Надзиратель подошел к Грамши, внимательно посмотрел на искаженное болью лицо больного, покачал головой и повернулся к Тромбетти.
— Ну, он согласился? Ведь доктор спросит.
Тромбетти пожал плечами. Семерано недовольно крякнул.
— Упрямые вы, коммунисты, люди. Что стоит подписать паршивый клочок бумаги.
— Речь идет о прошении, не так ли? — спросил Грамши. Он трудно и тяжело дышал, но голос его звучал спокойно.— Просьба о помиловании, обращенная лично к Муссолини. Это отнюдь не ново, это довольно старо. Я не буду просить о помиловании.
— Многие в стране хотят видеть тебя на свободе,— угрюмо сказал Тромбетти.— Они думают, что ты имеешь право сделать это.

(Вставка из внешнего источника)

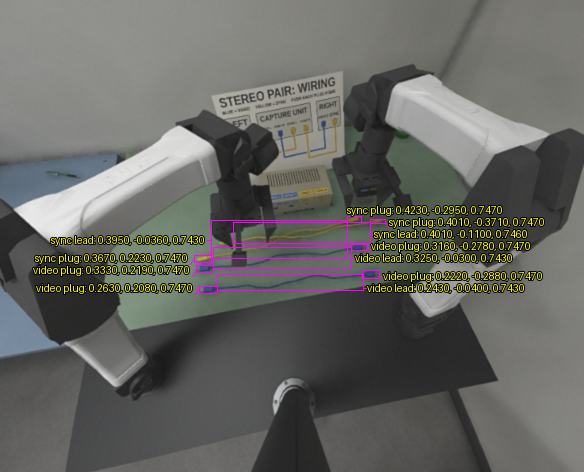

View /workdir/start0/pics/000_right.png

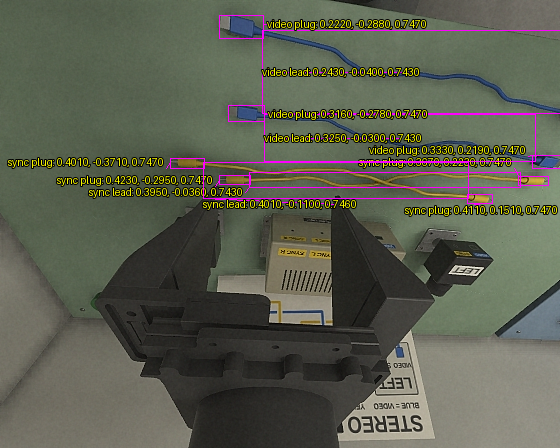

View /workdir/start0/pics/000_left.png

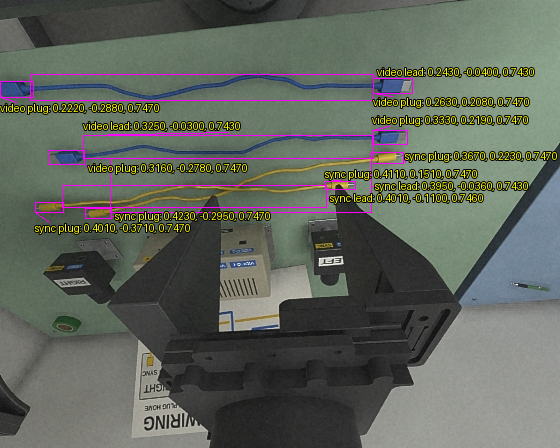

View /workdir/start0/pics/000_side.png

— Они хорошие люди, по они слепы. И довольно об этом. Я не хочу кончать жизнь самоубийством.
В коридоре послышались шаги. Надзиратель торопливо окинул взглядом камеру и встал у двери.

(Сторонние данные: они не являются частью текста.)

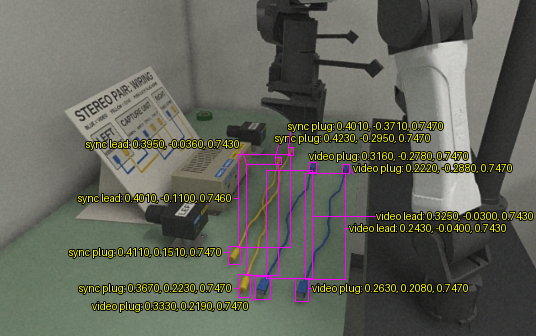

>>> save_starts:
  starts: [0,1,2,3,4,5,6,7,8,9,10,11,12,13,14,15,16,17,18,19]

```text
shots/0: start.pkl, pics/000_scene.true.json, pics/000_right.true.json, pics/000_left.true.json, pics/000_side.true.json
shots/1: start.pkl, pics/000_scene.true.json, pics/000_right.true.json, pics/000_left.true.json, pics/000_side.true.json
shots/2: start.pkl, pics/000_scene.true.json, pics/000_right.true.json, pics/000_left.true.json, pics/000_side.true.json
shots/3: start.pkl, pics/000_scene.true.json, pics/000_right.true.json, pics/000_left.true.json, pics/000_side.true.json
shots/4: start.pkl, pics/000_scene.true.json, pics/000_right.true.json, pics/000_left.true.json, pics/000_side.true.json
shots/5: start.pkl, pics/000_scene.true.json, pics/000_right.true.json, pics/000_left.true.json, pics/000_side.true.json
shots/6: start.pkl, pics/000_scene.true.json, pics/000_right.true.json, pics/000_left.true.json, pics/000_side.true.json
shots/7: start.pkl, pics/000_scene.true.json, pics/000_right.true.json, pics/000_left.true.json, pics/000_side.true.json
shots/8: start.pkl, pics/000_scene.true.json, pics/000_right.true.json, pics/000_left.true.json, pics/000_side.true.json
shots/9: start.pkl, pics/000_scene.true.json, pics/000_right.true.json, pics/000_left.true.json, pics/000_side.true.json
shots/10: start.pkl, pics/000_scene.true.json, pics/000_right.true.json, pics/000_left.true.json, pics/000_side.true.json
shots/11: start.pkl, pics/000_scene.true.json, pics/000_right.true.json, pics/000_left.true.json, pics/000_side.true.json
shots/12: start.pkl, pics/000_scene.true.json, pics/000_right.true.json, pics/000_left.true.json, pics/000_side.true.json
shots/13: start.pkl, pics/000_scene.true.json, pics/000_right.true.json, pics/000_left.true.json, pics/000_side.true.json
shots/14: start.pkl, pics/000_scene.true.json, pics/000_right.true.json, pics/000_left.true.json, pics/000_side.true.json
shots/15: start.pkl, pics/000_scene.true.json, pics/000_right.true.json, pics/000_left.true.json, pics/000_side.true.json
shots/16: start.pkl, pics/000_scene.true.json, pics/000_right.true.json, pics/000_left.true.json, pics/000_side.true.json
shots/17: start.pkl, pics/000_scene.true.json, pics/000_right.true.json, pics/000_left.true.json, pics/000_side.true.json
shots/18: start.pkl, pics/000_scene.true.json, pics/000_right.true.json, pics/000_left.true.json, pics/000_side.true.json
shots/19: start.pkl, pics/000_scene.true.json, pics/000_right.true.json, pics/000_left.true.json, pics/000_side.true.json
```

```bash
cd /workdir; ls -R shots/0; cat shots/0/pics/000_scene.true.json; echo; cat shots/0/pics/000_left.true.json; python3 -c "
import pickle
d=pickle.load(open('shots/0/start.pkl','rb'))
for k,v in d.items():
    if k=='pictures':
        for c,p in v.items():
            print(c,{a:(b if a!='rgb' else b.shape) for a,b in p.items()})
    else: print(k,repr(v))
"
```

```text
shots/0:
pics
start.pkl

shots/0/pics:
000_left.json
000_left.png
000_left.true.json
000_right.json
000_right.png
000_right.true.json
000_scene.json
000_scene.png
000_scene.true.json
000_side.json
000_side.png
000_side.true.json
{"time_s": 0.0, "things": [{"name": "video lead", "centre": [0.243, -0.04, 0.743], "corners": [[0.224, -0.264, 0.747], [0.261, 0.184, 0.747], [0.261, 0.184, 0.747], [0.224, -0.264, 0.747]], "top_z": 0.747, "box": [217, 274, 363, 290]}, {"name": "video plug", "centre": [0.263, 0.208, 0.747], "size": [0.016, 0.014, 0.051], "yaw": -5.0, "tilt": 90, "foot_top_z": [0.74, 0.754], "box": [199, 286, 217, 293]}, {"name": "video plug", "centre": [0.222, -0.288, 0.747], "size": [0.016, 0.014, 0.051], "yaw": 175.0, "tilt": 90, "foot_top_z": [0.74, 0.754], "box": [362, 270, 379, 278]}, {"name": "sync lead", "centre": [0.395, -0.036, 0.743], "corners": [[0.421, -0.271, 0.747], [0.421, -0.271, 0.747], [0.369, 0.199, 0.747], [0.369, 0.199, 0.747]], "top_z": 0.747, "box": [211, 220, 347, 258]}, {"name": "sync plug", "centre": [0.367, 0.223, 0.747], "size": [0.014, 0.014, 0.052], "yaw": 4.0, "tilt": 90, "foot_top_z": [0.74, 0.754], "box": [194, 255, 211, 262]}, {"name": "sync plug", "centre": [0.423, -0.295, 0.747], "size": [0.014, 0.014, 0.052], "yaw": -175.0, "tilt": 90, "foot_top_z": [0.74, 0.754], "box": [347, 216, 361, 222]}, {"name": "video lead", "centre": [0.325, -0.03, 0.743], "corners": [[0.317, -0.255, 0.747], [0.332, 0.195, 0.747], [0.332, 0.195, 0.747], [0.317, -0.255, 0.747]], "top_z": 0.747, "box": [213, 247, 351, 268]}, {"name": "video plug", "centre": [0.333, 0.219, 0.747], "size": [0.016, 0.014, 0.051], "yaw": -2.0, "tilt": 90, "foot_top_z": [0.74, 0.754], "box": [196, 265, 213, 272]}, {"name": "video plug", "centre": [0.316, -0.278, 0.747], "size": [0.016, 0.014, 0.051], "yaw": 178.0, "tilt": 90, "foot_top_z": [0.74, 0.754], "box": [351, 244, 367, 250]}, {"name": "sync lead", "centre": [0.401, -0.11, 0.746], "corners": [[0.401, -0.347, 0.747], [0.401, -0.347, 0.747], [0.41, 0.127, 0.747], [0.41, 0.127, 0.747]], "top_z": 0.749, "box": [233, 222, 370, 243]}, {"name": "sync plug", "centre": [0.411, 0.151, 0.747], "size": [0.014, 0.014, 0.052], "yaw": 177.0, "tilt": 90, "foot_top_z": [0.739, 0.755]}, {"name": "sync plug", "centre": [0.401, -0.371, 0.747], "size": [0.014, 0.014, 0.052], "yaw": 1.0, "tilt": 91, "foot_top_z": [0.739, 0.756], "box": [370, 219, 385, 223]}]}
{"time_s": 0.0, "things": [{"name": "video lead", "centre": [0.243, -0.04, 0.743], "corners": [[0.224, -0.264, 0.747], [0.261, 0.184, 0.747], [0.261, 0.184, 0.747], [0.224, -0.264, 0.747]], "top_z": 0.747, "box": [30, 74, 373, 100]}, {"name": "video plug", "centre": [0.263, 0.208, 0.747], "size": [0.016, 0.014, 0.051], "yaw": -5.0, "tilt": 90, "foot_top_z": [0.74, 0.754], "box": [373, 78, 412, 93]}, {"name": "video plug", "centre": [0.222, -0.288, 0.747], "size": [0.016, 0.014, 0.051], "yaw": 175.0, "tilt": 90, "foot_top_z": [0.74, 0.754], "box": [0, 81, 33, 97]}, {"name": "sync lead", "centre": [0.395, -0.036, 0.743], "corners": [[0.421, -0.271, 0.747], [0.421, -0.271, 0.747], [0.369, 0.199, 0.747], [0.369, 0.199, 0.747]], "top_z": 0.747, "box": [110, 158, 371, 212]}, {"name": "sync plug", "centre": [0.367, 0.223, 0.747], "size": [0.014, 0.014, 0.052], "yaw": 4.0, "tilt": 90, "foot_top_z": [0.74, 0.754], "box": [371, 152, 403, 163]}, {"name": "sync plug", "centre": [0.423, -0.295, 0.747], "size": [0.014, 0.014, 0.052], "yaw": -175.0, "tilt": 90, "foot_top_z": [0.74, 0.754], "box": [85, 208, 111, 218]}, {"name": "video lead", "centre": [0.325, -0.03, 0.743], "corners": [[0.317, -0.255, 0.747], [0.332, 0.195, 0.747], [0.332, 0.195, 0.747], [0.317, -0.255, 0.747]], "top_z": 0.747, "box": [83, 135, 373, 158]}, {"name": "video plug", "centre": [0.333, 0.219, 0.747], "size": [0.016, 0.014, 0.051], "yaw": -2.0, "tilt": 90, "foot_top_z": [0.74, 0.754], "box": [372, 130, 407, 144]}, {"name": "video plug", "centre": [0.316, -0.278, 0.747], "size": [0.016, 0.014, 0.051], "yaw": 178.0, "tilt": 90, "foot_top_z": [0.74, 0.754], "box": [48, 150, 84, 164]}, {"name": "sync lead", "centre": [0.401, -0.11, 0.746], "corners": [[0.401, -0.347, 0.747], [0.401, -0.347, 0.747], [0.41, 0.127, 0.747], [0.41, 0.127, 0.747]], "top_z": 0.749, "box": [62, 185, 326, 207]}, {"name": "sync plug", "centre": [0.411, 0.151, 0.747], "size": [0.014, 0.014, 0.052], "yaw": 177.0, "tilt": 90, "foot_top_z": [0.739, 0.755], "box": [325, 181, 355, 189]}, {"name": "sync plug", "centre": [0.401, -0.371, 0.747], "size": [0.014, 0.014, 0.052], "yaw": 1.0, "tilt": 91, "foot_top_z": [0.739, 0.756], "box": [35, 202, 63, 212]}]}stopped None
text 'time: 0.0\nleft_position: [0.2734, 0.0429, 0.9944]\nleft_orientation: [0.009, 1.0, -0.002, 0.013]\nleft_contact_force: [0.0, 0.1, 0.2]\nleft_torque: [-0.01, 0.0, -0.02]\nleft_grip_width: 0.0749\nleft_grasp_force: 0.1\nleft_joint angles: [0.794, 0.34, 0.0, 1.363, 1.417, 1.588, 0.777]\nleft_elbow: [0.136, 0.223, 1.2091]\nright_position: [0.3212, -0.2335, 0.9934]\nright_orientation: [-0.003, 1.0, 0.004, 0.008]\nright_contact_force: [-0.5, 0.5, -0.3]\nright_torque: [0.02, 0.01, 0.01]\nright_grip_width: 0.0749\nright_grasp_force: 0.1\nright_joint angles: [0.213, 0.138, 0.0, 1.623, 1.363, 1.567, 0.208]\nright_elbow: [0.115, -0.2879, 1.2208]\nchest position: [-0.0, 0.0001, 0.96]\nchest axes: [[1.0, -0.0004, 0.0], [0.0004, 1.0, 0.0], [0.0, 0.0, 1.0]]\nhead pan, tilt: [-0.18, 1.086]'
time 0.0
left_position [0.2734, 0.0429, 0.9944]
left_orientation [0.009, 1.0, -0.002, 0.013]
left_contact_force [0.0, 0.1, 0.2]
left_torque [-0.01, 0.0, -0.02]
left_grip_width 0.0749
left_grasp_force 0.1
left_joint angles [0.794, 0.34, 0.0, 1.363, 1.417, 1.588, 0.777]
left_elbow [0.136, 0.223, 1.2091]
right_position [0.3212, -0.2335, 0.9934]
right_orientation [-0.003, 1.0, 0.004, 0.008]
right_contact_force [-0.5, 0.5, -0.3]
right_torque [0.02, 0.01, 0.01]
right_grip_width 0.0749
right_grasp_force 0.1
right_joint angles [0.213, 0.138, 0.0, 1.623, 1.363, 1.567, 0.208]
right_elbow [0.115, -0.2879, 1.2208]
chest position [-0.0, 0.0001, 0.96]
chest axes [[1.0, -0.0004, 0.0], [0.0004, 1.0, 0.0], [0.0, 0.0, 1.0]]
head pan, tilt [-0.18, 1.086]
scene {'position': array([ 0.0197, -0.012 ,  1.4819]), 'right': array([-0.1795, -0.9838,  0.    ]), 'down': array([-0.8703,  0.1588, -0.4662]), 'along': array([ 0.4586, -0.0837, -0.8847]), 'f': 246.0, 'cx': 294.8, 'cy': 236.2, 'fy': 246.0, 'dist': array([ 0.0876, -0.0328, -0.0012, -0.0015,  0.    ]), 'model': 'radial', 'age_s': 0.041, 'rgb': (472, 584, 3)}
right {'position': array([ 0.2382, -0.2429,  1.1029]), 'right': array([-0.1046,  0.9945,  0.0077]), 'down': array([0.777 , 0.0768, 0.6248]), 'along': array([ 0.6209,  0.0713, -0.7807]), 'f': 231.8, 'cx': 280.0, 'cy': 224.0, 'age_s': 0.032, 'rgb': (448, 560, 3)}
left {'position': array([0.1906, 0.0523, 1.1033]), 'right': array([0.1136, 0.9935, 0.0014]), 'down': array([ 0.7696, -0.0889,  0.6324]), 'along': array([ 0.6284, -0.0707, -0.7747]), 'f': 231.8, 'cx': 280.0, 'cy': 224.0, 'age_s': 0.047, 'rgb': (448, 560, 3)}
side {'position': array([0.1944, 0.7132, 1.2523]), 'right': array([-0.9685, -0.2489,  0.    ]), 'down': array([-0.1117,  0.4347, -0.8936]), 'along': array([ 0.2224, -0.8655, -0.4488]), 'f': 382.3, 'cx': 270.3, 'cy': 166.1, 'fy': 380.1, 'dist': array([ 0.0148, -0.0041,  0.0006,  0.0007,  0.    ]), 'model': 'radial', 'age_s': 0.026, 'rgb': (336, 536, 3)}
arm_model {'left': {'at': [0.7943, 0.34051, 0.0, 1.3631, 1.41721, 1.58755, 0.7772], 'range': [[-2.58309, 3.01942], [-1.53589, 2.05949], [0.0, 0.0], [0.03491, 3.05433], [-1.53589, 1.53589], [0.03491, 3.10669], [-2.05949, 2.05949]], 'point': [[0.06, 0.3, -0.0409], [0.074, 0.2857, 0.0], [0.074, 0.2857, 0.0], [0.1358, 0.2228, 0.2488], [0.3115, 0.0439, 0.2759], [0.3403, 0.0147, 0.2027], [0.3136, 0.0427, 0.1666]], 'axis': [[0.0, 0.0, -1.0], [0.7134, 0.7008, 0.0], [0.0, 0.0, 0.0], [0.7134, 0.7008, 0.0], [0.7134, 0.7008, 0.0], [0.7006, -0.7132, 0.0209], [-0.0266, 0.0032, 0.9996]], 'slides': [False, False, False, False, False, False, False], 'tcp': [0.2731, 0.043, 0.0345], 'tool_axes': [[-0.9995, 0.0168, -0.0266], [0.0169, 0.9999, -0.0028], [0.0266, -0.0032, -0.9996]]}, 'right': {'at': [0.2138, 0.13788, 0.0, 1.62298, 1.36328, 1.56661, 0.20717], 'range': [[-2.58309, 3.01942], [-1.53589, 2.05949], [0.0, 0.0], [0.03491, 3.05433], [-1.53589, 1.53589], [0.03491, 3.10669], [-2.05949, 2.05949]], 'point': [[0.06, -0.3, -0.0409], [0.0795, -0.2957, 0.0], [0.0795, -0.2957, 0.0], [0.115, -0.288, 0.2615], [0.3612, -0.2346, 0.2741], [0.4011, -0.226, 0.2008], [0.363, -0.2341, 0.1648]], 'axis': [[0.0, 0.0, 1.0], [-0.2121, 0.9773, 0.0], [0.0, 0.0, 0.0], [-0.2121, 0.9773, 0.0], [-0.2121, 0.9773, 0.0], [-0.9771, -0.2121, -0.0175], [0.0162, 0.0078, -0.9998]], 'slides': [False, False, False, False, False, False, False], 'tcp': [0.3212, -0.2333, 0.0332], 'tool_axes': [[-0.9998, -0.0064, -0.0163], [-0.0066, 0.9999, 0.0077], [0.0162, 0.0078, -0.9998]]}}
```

Вошел тюремный врач. Не обращая внимания на больного, он буркнул надзирателю:
— Ну?
Семерано виновато развел руками:
— Разрешите доложить, синьор доктор...
Не дослушав, врач повернулся к лежащему неподвижно Грамши:
— Все понятно. Заключенный номер семь тысяч сорок семь. Вы опять жалуетесь на здоровье. Вы здоровы. Я не считаю нужным оказывать вам медицинскую помощь. Вы наш политический враг. Желаю вам смерти, заключенный номер семь тысяч сорок семь.
Врач деревянно повернулся и, выбрасывая вперед негнущиеся ноги и отбивая такт руками, явно подражая кому-то из фашистских бонз, вышел из камеры. Гулко прозвучали в коридоре шаги и стихли. Надзиратель оторопело взглянул на больного.
— Я хотел сделать как лучше.
Снова открылась и закрылась железная дверь. Лязгну-» ли засовы.
Грамши метался на койке.
— Темно... Как темно... Где солнце?.. Нет, нет!.. Нельзя жить в мире без солнца!..
Влажным полотенцем Тромбетти вытер больному лицо. Грамши затих. Заботливо подоткнув тонкое и шершавое тюремное одеяло, Тромбетти осмотрелся — что бы еще сделать? Больше делать было нечего. Он сел на табурет возле изголовья. Грамши по-прежнему дышал тяжело. Тромбетти всматривался в хорошо знакомые черты и думал — откуда в физически немощном человеке такая неукротимая сила.